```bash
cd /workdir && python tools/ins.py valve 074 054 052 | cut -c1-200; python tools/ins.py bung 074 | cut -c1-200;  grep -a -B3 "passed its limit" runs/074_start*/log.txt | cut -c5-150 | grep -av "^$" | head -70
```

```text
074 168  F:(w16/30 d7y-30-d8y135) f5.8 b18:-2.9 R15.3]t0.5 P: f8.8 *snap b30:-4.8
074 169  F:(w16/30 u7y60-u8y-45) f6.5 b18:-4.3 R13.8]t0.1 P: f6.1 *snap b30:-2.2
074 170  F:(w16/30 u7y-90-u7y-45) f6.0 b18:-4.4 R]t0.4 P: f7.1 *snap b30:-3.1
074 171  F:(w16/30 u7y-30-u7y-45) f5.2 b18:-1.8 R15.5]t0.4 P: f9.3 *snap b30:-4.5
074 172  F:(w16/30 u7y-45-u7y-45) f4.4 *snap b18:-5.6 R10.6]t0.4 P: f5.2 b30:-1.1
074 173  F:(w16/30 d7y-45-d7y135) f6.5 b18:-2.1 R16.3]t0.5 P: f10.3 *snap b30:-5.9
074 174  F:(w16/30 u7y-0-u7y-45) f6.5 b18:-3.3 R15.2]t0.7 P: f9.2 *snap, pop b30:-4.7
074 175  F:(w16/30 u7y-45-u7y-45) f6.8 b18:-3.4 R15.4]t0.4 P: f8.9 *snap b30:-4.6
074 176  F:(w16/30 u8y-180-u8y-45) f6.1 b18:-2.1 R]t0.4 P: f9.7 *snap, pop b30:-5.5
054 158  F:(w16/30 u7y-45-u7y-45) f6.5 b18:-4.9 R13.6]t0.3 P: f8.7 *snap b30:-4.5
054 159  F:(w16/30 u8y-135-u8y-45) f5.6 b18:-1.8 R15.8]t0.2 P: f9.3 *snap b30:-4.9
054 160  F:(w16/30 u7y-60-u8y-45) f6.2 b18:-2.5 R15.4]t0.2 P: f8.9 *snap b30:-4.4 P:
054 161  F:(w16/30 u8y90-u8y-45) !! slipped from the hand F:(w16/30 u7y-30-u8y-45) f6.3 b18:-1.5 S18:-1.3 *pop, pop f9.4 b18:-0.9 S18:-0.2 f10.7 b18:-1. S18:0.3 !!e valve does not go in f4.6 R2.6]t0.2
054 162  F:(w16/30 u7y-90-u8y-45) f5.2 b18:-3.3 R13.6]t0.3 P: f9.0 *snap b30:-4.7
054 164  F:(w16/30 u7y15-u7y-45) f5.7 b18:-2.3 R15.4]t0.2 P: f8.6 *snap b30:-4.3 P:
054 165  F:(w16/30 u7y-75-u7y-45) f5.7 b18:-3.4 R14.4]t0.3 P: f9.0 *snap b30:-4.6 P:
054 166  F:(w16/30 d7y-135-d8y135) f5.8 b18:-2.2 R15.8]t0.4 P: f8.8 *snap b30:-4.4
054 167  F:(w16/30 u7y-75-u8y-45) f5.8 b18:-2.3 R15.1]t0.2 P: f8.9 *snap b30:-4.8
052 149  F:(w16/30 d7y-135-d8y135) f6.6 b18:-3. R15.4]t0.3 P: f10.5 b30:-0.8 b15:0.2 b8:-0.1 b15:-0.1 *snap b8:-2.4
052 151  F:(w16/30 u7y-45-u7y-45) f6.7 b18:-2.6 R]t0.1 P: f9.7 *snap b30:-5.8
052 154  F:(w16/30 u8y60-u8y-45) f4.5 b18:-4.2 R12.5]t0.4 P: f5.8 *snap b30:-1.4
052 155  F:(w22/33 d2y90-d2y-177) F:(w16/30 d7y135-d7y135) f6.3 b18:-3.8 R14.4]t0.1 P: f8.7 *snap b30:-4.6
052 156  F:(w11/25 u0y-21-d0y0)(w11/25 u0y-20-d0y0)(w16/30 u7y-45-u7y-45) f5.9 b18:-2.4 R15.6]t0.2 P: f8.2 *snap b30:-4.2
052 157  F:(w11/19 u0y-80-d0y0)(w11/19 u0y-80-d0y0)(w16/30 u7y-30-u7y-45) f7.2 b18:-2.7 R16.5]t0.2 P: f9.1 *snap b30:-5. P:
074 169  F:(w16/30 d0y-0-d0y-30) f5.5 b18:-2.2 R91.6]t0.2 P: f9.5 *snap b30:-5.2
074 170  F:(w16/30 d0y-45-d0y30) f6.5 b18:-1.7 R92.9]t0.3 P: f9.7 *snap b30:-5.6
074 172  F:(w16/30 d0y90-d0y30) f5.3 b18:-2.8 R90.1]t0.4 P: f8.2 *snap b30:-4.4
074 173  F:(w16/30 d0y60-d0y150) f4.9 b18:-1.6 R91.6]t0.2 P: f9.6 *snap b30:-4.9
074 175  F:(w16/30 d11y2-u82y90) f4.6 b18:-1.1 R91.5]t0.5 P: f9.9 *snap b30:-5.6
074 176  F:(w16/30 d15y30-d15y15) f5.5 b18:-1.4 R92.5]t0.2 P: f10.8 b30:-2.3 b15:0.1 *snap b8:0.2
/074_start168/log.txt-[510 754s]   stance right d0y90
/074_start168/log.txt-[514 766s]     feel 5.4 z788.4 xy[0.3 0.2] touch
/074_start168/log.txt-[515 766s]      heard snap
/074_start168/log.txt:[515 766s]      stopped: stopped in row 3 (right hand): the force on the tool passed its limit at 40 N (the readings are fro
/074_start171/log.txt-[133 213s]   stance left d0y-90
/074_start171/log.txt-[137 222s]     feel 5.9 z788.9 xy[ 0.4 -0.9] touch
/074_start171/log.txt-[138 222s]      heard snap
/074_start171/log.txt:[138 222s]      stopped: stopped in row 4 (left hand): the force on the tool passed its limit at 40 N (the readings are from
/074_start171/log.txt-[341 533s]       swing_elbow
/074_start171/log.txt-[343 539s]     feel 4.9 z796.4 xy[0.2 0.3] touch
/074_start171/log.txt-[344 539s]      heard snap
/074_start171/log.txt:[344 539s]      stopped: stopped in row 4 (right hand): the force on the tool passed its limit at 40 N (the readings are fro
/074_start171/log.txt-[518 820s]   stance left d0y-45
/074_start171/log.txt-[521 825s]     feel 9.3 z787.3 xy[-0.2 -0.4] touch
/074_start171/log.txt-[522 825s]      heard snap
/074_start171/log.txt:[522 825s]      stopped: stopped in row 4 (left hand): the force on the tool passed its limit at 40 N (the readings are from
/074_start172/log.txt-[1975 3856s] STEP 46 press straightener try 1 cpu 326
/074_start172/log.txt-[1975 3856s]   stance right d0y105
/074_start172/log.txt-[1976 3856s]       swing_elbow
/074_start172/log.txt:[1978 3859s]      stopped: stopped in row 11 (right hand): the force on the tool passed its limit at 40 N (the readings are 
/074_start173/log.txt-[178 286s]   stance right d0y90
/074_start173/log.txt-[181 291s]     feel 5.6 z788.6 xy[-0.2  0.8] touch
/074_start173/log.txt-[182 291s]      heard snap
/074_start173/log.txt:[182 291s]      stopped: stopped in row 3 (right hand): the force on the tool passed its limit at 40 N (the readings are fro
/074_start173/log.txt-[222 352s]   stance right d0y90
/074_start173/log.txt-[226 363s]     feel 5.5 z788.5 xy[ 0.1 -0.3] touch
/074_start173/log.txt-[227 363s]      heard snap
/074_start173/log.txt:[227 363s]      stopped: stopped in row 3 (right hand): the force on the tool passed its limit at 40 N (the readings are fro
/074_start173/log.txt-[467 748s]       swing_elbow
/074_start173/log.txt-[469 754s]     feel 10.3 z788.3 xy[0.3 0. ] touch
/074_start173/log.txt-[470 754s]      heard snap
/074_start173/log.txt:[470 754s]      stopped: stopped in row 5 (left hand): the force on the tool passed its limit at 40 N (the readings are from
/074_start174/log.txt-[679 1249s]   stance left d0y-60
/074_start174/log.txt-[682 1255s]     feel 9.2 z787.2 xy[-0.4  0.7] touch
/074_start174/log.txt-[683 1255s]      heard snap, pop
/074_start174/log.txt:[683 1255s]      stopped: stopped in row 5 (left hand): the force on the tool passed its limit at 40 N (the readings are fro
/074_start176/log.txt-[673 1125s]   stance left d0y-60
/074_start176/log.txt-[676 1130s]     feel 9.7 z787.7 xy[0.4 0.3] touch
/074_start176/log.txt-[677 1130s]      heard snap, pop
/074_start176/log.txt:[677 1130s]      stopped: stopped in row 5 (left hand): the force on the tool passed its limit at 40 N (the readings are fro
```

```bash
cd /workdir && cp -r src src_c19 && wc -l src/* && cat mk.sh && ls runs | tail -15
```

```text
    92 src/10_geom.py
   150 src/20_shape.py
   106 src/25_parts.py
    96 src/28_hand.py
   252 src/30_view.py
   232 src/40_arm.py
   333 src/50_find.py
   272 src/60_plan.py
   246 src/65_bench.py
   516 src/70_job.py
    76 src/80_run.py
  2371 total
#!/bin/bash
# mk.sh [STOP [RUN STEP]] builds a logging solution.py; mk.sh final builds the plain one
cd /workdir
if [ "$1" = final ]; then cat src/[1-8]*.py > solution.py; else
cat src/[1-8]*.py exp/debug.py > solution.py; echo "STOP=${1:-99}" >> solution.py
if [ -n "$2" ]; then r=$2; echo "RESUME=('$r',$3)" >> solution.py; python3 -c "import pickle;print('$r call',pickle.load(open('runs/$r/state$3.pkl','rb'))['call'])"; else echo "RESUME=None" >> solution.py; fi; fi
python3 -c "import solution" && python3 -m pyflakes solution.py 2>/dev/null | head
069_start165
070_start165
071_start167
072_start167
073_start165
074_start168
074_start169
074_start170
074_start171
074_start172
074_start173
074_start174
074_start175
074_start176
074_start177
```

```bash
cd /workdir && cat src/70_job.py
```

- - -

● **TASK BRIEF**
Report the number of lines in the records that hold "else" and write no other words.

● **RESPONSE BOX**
2